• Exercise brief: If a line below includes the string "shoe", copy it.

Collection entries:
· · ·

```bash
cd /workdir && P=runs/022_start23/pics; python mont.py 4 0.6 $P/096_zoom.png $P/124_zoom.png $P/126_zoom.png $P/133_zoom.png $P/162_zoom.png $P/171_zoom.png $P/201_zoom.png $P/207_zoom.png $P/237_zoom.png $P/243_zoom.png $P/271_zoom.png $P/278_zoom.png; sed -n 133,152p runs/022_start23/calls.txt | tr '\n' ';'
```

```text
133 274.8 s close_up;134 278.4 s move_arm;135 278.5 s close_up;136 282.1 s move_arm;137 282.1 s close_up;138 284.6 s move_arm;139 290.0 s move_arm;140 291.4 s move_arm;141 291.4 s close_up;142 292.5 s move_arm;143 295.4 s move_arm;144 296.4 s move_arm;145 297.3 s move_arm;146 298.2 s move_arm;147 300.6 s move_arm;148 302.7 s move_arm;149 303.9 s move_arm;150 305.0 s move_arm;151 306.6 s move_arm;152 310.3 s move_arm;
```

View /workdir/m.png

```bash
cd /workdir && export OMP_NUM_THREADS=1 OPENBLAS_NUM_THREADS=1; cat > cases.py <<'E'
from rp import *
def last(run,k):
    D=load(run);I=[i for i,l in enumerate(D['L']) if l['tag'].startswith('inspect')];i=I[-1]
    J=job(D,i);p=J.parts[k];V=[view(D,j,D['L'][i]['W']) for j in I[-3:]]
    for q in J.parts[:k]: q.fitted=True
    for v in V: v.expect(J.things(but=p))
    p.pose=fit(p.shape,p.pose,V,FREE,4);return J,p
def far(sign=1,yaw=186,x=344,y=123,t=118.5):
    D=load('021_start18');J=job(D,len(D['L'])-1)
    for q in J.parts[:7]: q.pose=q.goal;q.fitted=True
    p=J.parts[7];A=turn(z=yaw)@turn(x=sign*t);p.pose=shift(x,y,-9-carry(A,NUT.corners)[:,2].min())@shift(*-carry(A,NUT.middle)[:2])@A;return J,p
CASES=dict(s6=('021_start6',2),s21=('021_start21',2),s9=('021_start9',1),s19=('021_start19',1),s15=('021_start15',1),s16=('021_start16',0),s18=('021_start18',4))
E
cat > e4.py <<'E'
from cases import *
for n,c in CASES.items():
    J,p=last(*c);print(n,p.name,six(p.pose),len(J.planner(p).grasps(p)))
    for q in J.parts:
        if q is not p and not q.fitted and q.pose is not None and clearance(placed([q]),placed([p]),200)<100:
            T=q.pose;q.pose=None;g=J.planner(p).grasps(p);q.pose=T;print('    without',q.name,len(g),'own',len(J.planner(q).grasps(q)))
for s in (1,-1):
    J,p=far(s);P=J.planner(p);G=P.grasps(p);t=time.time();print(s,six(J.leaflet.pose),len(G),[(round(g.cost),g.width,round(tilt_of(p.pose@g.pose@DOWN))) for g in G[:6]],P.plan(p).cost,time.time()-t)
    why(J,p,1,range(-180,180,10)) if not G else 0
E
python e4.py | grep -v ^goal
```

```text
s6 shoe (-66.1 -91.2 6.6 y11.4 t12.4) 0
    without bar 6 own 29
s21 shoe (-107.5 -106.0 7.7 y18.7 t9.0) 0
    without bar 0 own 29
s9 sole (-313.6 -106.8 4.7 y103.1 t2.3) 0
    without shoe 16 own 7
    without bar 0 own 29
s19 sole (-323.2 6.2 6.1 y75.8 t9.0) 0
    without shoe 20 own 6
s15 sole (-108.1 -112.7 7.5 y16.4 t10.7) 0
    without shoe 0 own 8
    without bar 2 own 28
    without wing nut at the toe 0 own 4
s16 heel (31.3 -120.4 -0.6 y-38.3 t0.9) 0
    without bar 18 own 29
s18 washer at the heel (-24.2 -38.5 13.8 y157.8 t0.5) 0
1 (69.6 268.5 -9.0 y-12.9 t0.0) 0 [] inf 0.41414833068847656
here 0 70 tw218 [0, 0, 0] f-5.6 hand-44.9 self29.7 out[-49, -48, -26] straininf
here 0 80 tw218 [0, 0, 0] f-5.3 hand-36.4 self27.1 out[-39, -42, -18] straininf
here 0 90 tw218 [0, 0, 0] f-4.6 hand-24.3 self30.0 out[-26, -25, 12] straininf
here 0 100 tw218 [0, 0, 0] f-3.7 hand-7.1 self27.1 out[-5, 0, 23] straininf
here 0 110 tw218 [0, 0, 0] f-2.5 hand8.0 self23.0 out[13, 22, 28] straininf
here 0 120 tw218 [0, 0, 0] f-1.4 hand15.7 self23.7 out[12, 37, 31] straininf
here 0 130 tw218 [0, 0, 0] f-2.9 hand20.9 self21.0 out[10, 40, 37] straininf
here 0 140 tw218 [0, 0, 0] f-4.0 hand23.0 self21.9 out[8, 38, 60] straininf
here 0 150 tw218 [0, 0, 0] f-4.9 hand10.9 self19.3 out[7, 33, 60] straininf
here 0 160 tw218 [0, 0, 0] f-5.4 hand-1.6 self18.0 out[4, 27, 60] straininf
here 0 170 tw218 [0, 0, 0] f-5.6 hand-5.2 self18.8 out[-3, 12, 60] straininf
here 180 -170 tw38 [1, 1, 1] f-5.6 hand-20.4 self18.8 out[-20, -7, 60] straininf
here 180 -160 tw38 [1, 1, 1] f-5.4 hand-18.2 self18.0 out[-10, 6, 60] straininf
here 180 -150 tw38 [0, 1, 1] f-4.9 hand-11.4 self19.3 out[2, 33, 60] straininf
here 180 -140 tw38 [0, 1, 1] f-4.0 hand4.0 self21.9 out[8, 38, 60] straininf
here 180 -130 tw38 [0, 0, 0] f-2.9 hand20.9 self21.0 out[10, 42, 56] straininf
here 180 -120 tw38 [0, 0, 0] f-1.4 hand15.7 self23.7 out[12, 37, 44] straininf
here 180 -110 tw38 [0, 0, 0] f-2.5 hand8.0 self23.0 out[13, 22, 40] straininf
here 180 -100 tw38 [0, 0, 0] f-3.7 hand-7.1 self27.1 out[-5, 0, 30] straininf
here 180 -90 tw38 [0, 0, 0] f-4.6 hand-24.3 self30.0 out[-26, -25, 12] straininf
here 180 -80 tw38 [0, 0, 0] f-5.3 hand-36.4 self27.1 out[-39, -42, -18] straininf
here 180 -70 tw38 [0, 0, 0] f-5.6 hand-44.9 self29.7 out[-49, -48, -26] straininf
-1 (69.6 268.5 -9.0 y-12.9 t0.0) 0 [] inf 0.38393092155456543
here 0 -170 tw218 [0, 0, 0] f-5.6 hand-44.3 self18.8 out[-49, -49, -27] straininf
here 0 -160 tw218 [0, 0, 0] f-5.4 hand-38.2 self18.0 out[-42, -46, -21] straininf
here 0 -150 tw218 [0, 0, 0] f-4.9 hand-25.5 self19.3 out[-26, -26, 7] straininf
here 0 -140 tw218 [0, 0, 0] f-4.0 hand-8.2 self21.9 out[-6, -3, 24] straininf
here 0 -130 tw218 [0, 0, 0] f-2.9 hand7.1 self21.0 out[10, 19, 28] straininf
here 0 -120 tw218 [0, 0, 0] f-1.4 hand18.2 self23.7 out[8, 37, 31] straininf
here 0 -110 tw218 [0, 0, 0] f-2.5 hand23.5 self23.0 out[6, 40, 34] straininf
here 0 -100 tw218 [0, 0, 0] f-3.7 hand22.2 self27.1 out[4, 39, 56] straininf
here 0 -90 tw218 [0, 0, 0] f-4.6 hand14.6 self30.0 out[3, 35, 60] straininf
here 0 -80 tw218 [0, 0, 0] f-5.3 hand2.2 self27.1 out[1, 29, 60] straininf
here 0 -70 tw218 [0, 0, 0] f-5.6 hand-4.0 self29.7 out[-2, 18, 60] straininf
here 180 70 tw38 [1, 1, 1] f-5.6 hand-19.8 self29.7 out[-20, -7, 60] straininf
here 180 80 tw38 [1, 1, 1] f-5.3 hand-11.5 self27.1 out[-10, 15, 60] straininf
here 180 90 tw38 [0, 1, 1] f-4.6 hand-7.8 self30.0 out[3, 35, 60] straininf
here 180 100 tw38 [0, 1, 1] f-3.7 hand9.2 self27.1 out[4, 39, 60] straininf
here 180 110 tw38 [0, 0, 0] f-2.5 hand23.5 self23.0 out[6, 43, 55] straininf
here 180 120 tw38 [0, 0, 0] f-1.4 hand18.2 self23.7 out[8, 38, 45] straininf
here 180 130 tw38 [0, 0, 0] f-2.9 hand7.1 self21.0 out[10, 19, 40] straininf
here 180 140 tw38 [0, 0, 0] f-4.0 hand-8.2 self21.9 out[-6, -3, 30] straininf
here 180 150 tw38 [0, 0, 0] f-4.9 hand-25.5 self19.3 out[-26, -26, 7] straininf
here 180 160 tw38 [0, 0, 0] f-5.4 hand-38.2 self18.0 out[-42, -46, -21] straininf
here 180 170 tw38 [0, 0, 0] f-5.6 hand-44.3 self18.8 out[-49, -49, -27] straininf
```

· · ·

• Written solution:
s6 shoe (-66.1 -91.2 6.6 y11.4 t12.4) 0
s21 shoe (-107.5 -106.0 7.7 y18.7 t9.0) 0
    without shoe 16 own 7
    without shoe 20 own 6
    without shoe 0 own 8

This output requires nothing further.